Opposition to construction of 10 duplexes in Austin dominated the April 28 Austin City Council meeting. Challenges to the plans led to tabling of them until the city attorney can be consulted. Council members approved a establishment of a fee for electrical inspections.

Mayor Bernie Chamberlain and aldermen Laurel Carnes, Anthony Fible, Randy Ryan, Matt Sheets, Phillip Whiting and Tammy Williams attended the meeting.

Ryan, a member of the planning commission, said the commission had approved a rezone request for approximately eight acres at south end of East First Street. The rezone would be R-2 to R-3, for multi-family housing, plans are for 10 duplexes, he said.

Residents’ opposition was on safety issues, saying the road is too narrow for the increased traffic and would endanger residents who must walk along the road to get to the city park, which is near the end of the road.

Neither is the road wide enough for two cars to pass; much less the heavy equipment that would be traveling to and from the construction areas were some of the comments.

Also, that the road is the access and exit to the properties raised concerns.

Chamberlain remarked that the road is between the railroad right-of-way and residents property.

Sheets said his concern was building in the floodplain, of which about 30 percent of the area is in.
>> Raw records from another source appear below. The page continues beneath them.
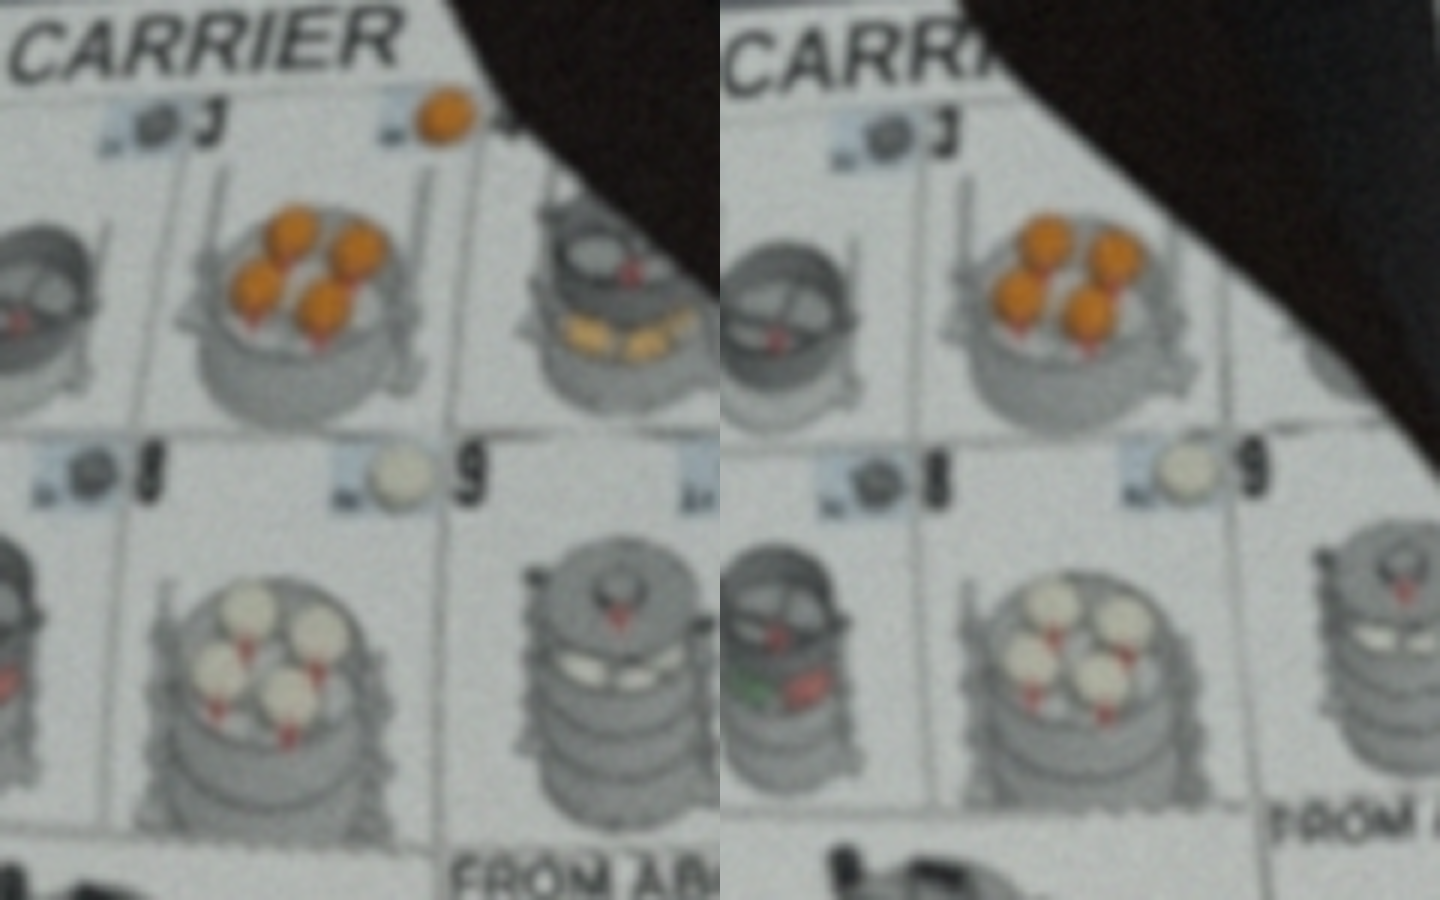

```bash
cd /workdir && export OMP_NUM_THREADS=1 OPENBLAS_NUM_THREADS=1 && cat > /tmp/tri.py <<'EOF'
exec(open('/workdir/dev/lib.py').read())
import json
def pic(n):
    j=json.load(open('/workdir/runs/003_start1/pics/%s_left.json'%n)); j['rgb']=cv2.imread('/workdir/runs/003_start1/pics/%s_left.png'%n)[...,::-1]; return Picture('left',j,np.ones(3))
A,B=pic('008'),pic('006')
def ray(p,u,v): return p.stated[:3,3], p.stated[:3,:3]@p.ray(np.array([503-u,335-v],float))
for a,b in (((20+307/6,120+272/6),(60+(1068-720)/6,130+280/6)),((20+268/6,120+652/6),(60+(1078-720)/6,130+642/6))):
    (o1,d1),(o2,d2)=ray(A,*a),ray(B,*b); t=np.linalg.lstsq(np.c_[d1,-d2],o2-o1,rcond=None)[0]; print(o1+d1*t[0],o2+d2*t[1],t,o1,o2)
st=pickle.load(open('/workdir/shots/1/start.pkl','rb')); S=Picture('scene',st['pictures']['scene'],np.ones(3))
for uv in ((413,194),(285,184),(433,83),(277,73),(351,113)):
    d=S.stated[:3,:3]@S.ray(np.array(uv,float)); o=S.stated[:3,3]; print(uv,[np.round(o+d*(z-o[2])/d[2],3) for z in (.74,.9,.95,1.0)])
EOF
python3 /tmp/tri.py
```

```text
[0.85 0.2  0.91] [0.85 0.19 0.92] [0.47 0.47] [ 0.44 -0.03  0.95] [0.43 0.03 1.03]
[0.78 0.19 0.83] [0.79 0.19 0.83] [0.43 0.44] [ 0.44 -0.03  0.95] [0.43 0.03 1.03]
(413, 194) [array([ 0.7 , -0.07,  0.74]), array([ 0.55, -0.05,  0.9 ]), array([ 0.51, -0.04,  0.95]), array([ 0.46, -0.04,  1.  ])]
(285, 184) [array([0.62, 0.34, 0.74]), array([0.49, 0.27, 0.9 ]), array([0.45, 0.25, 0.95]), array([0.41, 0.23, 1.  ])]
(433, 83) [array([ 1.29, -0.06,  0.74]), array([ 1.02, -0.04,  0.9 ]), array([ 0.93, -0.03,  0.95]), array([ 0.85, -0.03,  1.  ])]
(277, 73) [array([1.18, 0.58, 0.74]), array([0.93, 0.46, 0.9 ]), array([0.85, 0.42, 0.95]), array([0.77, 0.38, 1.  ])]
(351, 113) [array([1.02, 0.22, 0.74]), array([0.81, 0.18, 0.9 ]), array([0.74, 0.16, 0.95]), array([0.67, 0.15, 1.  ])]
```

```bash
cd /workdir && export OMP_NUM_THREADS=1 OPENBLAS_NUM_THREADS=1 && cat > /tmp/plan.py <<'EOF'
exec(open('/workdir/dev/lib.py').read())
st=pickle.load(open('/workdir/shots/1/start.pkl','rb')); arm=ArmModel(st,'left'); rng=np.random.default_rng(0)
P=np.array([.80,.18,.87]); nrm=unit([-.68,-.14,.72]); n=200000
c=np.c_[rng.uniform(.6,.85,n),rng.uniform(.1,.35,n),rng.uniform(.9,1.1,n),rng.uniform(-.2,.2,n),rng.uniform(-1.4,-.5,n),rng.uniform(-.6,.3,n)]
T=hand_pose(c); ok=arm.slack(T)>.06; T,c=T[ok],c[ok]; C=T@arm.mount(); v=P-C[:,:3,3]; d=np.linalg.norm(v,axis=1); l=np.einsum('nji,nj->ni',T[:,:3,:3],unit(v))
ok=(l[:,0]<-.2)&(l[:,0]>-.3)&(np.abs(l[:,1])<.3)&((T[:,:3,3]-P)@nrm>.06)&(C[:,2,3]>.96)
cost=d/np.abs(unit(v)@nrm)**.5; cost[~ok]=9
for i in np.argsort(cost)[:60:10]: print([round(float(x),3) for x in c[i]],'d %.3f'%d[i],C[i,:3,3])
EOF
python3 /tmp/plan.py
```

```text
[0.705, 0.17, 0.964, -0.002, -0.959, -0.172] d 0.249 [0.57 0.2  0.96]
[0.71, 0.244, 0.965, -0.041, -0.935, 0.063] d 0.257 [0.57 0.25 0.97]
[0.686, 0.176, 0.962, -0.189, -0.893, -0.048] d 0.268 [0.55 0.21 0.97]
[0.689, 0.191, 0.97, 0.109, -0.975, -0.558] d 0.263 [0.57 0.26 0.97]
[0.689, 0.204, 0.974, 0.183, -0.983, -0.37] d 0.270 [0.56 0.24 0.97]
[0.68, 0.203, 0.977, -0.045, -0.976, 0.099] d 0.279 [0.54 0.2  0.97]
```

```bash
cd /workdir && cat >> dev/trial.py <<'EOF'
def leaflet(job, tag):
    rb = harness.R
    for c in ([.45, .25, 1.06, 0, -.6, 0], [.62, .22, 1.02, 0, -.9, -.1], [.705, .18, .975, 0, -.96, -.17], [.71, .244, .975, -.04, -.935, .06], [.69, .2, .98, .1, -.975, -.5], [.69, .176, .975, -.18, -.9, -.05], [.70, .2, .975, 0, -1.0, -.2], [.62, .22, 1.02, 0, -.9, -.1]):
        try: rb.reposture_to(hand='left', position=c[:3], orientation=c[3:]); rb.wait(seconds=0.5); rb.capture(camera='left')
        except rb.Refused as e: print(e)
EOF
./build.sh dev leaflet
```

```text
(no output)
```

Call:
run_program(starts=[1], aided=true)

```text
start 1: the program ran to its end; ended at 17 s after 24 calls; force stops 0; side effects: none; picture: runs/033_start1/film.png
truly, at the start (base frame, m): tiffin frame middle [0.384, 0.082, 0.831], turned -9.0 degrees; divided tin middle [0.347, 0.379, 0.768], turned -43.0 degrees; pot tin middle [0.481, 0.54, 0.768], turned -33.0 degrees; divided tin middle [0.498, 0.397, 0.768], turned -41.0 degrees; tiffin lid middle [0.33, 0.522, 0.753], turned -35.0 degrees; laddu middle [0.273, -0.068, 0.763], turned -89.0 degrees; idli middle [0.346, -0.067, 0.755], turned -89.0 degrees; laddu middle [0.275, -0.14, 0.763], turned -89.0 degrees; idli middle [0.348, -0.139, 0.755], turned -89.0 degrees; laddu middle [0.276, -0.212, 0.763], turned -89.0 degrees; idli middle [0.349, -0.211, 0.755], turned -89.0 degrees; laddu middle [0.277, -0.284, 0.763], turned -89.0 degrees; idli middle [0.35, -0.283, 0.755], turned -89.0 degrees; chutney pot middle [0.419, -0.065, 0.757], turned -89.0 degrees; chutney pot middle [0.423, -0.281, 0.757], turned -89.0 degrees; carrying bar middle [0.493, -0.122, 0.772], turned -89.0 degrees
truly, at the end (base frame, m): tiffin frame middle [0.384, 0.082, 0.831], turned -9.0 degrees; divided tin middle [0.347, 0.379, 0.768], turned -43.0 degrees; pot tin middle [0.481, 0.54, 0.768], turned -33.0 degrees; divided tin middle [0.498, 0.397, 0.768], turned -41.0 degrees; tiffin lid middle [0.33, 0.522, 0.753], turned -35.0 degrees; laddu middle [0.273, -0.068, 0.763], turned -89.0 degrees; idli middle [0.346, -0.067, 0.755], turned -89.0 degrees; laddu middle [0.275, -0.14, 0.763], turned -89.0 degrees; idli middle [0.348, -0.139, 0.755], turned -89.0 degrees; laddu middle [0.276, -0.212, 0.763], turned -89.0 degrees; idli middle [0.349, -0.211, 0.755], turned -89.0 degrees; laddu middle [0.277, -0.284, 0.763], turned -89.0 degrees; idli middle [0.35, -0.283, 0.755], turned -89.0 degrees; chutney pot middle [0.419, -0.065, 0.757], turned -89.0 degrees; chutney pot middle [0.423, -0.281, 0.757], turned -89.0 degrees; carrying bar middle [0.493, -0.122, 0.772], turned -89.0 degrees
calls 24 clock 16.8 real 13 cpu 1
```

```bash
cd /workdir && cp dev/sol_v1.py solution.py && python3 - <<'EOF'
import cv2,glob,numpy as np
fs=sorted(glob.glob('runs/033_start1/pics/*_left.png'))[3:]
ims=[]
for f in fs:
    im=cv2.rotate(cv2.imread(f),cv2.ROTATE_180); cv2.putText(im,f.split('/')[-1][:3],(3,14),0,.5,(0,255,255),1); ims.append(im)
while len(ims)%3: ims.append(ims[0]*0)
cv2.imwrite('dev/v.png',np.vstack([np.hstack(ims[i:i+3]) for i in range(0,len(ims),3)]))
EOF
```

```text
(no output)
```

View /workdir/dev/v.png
While business affairs are of no concern for the council, the safety and well-being of citizens is a council concern, he said.

“We are going to have renters in those places and, let’s face it, most renters don’t purchase insurance,” he said.

Wendell Gibson, speaking for the construction, said there would be no construction until the site is out of the floodplain, and plans call for more than $40,000 in dirt work to raise the sites.

Fible raised safety concerns about residents not being able to leave the area because of the narrow road. “They can’t just jump in their vehicle and get out because the fire department is right here,” he said.

Concern about the single entry and exit as well as floodplain concerns led to the move to delay the consideration to the May 19 council meeting.

County Judge Doug Erwin, saying he came to the meeting “just to visit,” told of the contributions of county road department workers in the response to the Sunday night tornado.

“The people in Mayflower and Vilonia needed any assistance they could get,” Erwin said of the hours following the tornado.

The Lonoke County workers helped the Faulkner County road crews clear debris from the roads. “They were out there until 4 a.m. clearing the roads to get emergency vehicles in there,” Erwin said.

There is a mutual aid agreement between the counties, “But it’s just what neighbors do for neighbors,” Erwin said.

Lee Linville, district 6 justice of the peace, also told of the response to collection of supplies to be taken to the disaster area. “We had an incredible outpouring of people bringing stuff.”

The items collected since morning filled a 15-foot flatbed as well as his personal truck, Linville said. The supplies were dropped off at one of the response centers at Vilonia.

Sheets, a teacher in Cabot schools, said student organizations are making collections as well. Linville offered to include the student collections with his loads to the areas.